Se ríen todos y yo me avergüenzo de mi traje a medida, de mis botas y de mi sombrero. Me vuelvo al que ha hablado y le chillo:
—¡Qué turistas ni qué cuernos! Trabajadores como tú, tal vez más que tú.
—Perdona, compañero —me dice—. Me he colado, pero como aquí no suelen venir «señoritos», mejor dicho, compañeros con traje de señoritos...
Entonces me dejo llevar de un impulso violento:
—Pues a pesar del traje y de las manos finas y de todo lo que queráis, ¡obreros! ¡Y qué obreros!
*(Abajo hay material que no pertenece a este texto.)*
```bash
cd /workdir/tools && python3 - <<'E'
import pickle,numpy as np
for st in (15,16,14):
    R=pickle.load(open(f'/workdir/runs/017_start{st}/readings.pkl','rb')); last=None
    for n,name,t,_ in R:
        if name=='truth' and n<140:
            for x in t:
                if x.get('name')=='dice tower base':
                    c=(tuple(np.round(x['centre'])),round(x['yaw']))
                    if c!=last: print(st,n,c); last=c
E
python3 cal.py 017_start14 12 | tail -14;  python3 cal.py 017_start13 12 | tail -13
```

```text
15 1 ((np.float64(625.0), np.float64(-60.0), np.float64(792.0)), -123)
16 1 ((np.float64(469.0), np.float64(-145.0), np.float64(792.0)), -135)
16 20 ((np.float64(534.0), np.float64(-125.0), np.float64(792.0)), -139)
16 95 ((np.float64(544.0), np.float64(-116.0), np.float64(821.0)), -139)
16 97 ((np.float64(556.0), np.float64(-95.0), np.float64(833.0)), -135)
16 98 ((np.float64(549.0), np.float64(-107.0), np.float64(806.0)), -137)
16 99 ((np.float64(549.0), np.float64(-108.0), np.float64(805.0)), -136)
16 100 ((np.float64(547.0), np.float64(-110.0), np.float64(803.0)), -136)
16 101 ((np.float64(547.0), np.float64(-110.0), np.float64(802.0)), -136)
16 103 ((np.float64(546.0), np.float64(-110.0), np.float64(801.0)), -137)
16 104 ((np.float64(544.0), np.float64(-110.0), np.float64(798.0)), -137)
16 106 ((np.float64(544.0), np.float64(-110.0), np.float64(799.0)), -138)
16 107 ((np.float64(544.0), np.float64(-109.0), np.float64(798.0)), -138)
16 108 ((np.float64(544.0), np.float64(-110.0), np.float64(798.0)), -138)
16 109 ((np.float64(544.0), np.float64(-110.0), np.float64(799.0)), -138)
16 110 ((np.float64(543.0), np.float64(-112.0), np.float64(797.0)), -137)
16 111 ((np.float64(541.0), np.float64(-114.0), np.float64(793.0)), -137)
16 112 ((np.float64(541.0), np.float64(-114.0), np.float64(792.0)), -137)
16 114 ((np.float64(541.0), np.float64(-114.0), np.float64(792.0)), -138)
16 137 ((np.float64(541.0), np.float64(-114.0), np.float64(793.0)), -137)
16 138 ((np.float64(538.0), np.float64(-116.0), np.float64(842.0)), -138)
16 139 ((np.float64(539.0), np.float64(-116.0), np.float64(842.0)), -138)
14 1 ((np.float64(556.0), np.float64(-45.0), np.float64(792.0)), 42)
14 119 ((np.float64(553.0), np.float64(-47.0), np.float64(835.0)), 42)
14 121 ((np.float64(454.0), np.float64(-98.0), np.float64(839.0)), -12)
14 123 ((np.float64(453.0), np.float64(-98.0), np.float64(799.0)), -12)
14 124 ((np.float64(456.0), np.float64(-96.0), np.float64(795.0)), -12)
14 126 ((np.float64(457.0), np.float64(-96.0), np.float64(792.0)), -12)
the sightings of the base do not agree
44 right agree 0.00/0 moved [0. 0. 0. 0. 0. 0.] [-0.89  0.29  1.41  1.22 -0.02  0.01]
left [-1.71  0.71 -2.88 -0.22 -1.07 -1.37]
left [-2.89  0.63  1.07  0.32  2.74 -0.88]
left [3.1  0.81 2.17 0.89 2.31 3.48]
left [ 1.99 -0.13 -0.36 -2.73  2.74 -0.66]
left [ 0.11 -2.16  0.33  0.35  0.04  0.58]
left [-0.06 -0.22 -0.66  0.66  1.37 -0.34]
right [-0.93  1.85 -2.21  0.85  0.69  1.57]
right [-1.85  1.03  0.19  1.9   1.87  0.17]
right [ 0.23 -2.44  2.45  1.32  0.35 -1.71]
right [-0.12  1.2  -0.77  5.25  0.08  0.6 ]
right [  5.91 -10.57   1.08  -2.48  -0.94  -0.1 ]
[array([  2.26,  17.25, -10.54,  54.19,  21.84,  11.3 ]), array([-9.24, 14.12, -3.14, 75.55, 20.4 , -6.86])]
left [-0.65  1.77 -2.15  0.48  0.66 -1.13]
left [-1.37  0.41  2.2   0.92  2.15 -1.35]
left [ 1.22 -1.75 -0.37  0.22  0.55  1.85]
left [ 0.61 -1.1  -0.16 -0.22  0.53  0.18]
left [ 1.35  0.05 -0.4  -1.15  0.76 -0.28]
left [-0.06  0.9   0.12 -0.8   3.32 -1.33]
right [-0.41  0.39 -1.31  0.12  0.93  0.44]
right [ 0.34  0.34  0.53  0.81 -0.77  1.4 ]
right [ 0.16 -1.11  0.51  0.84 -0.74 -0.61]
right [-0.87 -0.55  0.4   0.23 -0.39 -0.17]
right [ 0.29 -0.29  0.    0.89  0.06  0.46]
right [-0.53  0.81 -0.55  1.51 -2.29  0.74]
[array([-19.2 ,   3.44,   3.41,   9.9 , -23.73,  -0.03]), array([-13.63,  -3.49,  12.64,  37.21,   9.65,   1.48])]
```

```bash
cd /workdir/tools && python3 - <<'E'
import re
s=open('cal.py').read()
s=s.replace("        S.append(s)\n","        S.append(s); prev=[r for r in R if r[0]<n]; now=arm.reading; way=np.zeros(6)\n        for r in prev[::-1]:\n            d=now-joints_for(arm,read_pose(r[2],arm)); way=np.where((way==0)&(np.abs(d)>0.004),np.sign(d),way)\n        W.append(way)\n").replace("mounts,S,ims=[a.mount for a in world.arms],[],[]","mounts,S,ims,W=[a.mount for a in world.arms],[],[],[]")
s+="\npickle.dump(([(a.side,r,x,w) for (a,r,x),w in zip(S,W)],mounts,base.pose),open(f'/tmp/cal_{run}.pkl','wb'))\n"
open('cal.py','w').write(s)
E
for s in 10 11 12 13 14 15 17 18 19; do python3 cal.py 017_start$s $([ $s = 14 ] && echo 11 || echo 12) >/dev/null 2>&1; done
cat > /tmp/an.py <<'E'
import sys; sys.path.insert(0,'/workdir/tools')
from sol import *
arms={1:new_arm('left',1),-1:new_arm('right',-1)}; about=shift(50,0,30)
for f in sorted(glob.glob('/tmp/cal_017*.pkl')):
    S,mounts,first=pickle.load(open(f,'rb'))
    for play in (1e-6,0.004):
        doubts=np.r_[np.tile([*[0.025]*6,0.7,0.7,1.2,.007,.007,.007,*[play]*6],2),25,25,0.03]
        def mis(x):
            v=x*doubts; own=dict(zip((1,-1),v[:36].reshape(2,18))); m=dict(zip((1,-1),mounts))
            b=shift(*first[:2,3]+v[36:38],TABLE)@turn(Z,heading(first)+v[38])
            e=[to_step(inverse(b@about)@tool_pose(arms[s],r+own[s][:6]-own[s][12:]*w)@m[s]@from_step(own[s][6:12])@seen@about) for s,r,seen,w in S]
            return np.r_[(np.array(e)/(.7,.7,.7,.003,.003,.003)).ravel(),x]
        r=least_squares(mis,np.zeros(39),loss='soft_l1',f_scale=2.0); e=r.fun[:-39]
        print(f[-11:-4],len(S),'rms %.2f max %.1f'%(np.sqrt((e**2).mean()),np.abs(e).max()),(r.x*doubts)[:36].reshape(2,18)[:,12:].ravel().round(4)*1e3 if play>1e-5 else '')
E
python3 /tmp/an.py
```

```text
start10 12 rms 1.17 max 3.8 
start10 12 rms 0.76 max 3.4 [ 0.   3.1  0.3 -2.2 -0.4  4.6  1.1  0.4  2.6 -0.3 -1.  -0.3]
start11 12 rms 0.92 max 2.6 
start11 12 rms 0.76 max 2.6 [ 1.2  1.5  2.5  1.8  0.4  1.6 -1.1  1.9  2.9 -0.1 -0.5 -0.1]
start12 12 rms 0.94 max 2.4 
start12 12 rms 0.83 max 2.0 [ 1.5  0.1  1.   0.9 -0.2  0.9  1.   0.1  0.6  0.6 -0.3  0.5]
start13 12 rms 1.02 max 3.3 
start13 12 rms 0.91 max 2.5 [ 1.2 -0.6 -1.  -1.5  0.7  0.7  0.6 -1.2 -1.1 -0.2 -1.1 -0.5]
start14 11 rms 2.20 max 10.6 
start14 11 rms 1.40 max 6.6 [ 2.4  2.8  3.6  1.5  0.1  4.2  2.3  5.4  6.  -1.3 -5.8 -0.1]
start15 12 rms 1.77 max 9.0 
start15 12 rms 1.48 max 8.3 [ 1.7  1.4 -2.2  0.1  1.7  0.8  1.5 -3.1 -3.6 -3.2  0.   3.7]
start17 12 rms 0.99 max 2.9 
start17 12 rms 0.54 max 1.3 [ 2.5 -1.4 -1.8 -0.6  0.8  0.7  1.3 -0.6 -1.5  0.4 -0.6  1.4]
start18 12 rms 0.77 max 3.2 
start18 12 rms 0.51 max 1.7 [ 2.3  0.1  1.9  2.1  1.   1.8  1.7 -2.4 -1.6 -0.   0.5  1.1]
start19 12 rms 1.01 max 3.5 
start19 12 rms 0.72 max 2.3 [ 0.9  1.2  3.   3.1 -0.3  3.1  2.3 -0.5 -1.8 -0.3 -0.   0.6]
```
Un año de meritorios, cinco duros al mes, doce, catorce horas de trabajo...
Y suelto un discurso lleno de todos los rencores. Cuando acabo, otro de la cola dice:
—¡Bien por el chaval!
—¡Qué chaval ni qué narices! ¡Tan hombre como tú o más!
Un viejo me golpea la espalda:
—No te cabrees. No han querido ofenderte. Desde el momento que trabajas eres un hombre.
Cuando deshacemos el laberinto de pasillos para salir a la calle, voy mirando con desafío a todas las blusas blancas y azules que encuentro. Quisiera que me volvieran a llamar «señorito» para meterles en el salón grande a todos y chillarles lo que somos nosotros, los «señoritos empleados», porque veo claramente que ellos no comprenden y nos desprecian. Creen que el ser empleado es tener un sitio caliente en el invierno y un ventilador en el verano; leer el periódico y cobrar a fin de mes.
Antes de marcharme, me doy de alta en Oficios Varios.